I have found the two similar questions:
but don't know how to combine them properly.
I have
$x=[x_1,x_2]^T$
and
$F(x) = g(f_1(x), f_2(x)) = g(f_1(x_1,x_2), f_2(x_1, x_2))$
The goal is to compute $\frac{\partial F}{\partial x_1}$
My assumption is: $ \frac{\partial F}{\partial x_1} =\frac{F(x_1+h)-F(x_1-h)}{2h}=\frac{g(f_1(x_1+h,x_2),f_2(x_1+h,x_2))-g(f_1(x_1-h,x_2),f_2(x_1-h,x_2))}{2h}$, given the fact that $x_2$ is constant while $F$ is being differentiated by $x_1$.
Is this formula correct?
Best Answer
Your formular is correct, you are using central finite differences applied to $F(x)$.
(There are many other possibilities to approximation the derivatives as well.

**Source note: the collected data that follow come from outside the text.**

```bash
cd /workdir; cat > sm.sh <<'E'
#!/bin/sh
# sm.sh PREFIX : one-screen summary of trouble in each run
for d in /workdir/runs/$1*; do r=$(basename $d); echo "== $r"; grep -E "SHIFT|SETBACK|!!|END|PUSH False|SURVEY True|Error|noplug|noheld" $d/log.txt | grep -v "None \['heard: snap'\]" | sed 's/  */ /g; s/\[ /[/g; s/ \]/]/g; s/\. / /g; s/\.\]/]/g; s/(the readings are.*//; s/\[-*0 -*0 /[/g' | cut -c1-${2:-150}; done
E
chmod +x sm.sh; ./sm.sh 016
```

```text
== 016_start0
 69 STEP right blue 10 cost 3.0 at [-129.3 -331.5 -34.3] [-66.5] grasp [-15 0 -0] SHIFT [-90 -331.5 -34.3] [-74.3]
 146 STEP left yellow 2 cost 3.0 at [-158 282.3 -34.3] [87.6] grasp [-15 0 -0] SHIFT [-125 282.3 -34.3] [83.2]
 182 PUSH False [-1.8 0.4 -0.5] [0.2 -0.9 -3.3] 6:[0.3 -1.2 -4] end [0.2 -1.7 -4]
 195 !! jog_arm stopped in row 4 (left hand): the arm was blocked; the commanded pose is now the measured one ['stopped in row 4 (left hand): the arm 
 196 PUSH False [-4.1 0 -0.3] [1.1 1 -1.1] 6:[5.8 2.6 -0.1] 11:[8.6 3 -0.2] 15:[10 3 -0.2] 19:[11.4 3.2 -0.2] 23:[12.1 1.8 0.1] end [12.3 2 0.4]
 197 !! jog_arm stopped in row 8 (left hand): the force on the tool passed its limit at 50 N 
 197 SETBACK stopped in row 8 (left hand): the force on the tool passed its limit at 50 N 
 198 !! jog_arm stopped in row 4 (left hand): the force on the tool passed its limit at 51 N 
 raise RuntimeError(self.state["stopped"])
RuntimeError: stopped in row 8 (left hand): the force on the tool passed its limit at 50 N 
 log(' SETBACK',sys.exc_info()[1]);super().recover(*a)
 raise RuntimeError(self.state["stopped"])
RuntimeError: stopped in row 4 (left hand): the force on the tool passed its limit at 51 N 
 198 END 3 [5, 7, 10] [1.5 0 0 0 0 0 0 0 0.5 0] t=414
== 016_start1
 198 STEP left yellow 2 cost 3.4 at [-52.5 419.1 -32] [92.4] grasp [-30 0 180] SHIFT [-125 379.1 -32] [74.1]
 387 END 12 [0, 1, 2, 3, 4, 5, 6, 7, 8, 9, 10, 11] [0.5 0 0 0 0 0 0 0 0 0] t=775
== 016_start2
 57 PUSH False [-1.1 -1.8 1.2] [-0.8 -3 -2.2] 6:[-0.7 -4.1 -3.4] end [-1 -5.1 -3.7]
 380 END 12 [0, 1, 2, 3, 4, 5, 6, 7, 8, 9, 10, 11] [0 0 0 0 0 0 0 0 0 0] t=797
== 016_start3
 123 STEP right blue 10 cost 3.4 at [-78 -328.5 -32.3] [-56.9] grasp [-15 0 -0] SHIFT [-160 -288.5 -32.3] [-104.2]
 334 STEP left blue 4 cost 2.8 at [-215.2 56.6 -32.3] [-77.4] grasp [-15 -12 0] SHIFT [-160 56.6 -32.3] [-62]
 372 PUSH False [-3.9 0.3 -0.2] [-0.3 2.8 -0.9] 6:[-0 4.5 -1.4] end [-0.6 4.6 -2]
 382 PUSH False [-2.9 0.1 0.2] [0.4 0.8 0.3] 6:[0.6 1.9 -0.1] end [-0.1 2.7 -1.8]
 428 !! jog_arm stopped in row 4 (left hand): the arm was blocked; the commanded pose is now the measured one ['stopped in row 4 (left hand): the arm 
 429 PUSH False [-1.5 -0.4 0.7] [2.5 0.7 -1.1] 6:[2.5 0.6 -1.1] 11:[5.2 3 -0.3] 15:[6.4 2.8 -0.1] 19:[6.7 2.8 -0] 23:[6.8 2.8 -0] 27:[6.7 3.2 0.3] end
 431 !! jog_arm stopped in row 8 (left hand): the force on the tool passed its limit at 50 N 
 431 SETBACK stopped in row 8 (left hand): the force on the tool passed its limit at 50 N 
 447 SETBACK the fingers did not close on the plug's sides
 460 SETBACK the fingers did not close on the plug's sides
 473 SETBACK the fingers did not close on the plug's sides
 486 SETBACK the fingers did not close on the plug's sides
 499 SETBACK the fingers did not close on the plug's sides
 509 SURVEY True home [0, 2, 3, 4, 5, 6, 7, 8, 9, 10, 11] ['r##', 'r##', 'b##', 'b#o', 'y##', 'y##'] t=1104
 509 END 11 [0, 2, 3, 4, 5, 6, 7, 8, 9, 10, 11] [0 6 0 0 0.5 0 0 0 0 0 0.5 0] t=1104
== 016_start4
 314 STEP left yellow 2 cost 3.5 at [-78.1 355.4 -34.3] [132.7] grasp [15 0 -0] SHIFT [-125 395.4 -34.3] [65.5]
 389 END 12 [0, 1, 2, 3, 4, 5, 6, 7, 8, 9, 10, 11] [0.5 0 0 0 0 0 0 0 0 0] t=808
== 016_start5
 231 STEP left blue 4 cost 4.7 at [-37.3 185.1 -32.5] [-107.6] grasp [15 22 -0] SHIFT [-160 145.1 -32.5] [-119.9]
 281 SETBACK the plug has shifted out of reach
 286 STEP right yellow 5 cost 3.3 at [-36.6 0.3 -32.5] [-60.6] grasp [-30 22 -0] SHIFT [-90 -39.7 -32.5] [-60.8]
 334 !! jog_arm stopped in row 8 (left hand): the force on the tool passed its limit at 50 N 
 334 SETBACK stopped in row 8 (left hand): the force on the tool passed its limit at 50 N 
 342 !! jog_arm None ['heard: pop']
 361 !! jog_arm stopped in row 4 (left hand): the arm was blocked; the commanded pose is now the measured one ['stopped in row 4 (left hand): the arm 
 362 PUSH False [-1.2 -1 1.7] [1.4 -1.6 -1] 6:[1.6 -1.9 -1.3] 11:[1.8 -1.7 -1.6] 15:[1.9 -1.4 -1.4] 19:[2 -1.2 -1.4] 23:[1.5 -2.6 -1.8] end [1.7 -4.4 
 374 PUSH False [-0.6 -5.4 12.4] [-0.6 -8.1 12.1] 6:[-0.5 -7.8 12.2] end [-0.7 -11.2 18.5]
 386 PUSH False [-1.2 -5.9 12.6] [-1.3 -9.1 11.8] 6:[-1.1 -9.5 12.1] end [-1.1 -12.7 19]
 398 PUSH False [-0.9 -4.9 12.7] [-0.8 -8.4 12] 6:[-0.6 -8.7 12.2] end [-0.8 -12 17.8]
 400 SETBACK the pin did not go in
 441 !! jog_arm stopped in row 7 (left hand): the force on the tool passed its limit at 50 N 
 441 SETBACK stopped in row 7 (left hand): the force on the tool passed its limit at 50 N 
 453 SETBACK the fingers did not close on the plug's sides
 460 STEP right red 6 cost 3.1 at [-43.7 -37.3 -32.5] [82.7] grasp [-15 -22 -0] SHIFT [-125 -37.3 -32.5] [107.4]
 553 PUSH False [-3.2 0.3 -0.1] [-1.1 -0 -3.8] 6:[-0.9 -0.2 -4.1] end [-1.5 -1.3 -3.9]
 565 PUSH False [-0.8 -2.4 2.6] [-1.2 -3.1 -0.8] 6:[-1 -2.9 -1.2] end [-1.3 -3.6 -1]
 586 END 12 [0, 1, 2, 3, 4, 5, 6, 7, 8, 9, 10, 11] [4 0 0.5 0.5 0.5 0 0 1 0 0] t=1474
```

It always depends on the application what is needed and what is useful.
In some applications, when the derivatives of $f$ and $g$ are known functions, it is useful to employ $$ \frac{d F}{d x_1} = \frac{\partial g}{ \partial y_1} \frac{\partial f_1}{ \partial x_1} + \frac{\partial g}{ \partial y_2} \frac{\partial f_2}{ \partial x_1} $$ Here I use the notation $g(y_1,y_2)$. Using this chain rule iteratively allows to get exact derivatives in the computer and it is called automatic differentiation.)